The same Cork-era thinking produced the licensed insolvency practitioner, a profession that barely existed before 1986. By requiring that trustees and arrangement supervisors hold a licence and carry professional indemnity cover, the 1986 Act tried to raise standards and reduce the abuses that had grown up around earlier, lightly regulated practice. That professionalisation is why the modern field combines lawyers, who advise on rights and disputes, with accountants and specialist practitioners, who take the formal appointments. The split is visible in how firms describe themselves and in how their work tends to be grouped when it is catalogued for the public, which is also why business directories that list bankruptcy law firms separate the legal advisers from the licensed practitioners.
The main personal insolvency routes
Bankruptcy is only one of several formal options, and a competent adviser will explain all of them before recommending any. The three statutory routes most often discussed are bankruptcy itself, the Individual Voluntary Arrangement, and the Debt Relief Order. Each suits a different financial situation, and the differences in cost, duration, and effect on assets are large. This is one reason a curated bankruptcy law directory is useful: it gathers advisers who can talk a client through the comparison rather than steering everyone toward a single product. Among UK business directories that list bankruptcy law firms, the better ones distinguish between regulated insolvency practitioners and general debt advice services.

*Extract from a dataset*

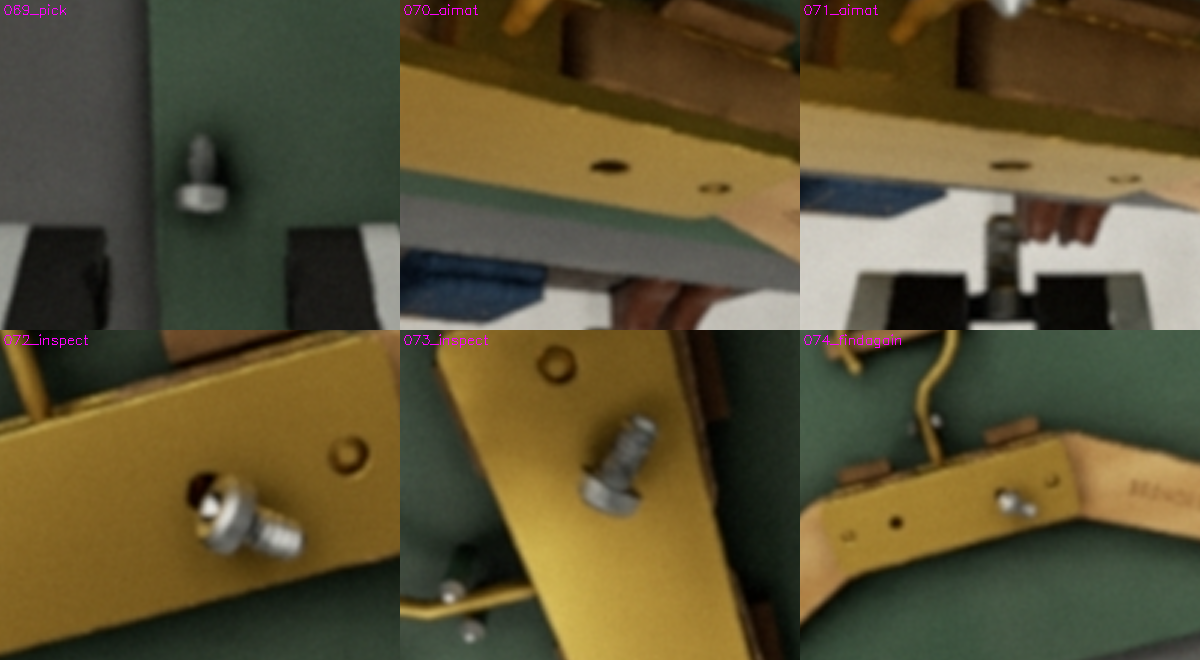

A Debt Relief Order is the lightest of the three and is designed for people with low income, few assets, and relatively small debts. Following changes announced in the Spring Budget and brought into force during 2024, the qualifying debt ceiling rose from thirty thousand to fifty thousand pounds, the permitted vehicle value rose from two thousand to four thousand pounds, and the ninety pound application fee was removed entirely (Insolvency Service, 2024). A Debt Relief Order normally lasts twelve months, during which listed creditors cannot pursue the debts, and at the end the qualifying debts are written off. Applications are made through an approved intermediary, usually a debt adviser at a charity, rather than directly by the individual.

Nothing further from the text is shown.